How air conditioners take hot and humid air, and make it drier and cold.

921 views

How air conditioners take hot and humid air, and make it drier and cold.

In: 36

17 Answers

Anonymous 0 Comments

If you want to cool a very hot piece of metal, you can spray it with water, and it will make the water boil and produce steam. Since boiling water takes a lot of energy, it cool hot things very well. You can also control at which temperature you want to cool thing, since if you just spray until it stops boiling, then the piece of metal is at 100C (212F), which is the boiling temperature of water.

In an AC you spray the inside of a small pipe (usually copper) with a special liquid that boils at 4C (38F) or so. You can then have a pipe that is kept at a cool temperature, and just blow air with a fan close to the pipe (which is usually in a serpentine or coil shape to save space, often with thin aluminum sheets perpendicular to the pipe, those are just to reduce the pipe length needed).

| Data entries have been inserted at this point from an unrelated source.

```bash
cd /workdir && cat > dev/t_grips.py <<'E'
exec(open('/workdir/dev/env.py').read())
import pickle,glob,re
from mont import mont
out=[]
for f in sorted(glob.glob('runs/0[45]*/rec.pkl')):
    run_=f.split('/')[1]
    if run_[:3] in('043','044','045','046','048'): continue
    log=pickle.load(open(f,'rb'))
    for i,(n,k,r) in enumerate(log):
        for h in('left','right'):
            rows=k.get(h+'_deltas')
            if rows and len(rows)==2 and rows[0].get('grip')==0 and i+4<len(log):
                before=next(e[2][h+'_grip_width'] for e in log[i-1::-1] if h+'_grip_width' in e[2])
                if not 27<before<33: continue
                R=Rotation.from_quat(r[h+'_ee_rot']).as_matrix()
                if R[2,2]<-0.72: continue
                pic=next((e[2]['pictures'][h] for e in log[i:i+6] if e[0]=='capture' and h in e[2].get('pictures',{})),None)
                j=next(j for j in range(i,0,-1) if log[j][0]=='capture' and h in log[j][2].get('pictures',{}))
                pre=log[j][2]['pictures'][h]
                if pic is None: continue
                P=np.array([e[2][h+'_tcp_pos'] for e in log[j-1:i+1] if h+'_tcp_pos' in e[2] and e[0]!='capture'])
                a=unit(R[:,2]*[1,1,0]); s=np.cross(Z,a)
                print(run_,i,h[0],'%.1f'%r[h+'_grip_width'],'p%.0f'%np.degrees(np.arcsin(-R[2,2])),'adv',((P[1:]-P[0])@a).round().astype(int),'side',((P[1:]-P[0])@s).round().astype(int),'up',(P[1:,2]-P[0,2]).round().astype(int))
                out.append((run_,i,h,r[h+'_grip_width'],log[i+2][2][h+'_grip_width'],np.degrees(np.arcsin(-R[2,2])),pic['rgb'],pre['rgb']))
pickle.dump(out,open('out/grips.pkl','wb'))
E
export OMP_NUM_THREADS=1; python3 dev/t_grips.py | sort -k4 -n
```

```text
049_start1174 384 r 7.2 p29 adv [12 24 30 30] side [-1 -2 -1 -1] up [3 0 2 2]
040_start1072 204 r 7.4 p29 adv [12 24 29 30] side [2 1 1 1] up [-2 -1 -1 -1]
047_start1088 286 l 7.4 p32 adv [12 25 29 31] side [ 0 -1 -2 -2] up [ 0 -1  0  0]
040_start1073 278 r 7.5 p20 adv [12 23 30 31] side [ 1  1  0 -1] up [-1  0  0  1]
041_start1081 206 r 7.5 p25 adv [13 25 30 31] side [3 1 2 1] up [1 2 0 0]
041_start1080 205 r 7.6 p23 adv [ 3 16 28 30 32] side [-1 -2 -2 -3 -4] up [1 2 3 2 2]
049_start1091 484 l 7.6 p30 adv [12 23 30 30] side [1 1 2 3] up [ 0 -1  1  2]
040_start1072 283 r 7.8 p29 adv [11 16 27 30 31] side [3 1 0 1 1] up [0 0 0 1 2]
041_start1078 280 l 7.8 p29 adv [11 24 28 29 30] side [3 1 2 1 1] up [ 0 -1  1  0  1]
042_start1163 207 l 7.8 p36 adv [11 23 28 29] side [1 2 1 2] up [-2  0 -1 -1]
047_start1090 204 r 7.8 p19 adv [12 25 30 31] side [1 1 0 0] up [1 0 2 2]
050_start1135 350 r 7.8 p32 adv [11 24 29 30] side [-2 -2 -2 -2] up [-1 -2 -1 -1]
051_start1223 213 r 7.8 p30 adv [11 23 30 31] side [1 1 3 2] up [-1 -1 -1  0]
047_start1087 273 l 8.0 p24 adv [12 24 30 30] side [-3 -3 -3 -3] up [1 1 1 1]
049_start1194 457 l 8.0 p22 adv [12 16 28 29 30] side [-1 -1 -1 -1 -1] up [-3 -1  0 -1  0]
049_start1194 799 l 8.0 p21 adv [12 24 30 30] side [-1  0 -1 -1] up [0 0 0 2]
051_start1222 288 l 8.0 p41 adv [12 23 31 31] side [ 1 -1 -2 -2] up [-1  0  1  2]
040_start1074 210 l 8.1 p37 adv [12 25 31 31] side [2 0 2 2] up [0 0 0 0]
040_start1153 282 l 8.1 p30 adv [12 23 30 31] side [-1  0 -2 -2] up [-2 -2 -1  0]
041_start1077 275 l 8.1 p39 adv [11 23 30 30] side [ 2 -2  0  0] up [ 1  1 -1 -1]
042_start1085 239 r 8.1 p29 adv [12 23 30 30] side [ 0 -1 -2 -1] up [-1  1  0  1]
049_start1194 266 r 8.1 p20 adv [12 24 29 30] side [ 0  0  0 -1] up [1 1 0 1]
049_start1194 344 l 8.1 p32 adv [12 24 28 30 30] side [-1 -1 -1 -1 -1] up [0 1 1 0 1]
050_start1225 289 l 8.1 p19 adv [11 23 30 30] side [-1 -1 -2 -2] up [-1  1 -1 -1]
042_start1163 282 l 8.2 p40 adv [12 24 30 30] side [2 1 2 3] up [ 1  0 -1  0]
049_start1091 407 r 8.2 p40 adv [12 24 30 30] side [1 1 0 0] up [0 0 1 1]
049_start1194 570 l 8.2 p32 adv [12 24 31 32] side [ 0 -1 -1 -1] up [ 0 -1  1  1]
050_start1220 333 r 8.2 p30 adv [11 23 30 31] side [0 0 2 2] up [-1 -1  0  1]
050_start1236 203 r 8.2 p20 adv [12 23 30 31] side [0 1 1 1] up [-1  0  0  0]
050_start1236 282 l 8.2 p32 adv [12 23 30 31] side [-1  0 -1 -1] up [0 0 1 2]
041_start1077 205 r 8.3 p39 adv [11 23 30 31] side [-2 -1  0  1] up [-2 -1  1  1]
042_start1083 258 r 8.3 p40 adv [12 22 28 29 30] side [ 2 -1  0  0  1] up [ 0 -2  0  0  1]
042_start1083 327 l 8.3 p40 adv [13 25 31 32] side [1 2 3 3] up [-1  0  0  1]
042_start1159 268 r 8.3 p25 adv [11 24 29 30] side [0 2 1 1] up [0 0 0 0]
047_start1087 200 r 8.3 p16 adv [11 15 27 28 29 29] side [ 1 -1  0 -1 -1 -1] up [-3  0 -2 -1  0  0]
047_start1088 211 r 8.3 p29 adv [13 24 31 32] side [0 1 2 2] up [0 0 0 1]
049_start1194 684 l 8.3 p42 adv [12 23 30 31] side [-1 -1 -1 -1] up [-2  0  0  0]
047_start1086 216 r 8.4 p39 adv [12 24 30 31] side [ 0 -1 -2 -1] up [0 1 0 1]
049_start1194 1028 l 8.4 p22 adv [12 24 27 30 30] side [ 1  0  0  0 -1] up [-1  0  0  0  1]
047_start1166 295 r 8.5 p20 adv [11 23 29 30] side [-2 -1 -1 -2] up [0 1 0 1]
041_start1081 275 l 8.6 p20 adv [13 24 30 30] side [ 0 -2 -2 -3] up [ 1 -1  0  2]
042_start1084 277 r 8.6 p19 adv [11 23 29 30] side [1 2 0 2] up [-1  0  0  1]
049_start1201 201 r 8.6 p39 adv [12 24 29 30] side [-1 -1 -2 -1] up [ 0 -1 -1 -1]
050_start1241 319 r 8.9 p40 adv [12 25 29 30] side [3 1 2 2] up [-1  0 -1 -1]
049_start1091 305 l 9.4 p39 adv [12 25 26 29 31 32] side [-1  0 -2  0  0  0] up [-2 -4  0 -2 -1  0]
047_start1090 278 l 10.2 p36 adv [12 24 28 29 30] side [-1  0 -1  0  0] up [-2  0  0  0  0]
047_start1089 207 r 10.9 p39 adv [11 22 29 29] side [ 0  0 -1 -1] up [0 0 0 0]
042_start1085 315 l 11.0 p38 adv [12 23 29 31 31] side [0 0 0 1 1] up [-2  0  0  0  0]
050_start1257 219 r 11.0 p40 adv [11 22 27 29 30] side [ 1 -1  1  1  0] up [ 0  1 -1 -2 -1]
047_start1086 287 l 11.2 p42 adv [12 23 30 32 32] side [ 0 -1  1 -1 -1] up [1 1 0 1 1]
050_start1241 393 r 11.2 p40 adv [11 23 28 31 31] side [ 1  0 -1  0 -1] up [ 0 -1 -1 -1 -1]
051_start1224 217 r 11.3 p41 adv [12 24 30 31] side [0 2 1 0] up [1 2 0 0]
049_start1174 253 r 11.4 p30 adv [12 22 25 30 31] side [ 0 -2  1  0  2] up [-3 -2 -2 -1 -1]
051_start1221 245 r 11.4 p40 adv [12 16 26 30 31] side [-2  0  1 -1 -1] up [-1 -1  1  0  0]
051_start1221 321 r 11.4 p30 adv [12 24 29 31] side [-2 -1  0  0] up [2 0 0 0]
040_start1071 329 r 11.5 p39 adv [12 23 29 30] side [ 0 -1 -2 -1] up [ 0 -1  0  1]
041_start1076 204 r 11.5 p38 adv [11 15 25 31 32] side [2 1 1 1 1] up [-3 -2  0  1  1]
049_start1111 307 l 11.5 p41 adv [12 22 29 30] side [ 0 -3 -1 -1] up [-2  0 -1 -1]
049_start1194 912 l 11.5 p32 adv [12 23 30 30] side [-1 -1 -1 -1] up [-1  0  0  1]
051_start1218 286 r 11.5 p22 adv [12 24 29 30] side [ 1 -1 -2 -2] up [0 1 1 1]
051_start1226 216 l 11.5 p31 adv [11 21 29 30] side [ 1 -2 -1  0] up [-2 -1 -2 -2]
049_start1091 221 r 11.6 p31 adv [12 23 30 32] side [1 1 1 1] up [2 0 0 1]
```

The humidity removal is the same phenomenon you see when you have a cold bottle of beer (4C from the fridge) on which the humidity in the air condense and eventually drips on the floor. This water (previously humidity) is removed from the air, making is dryer. Same thing with the cold pipe in you AC (it drips outside the window or in the drain).

The rest of the AC is just fancy gadgets that take the liquid you just boiled and bring it back to a liquid you can spray again.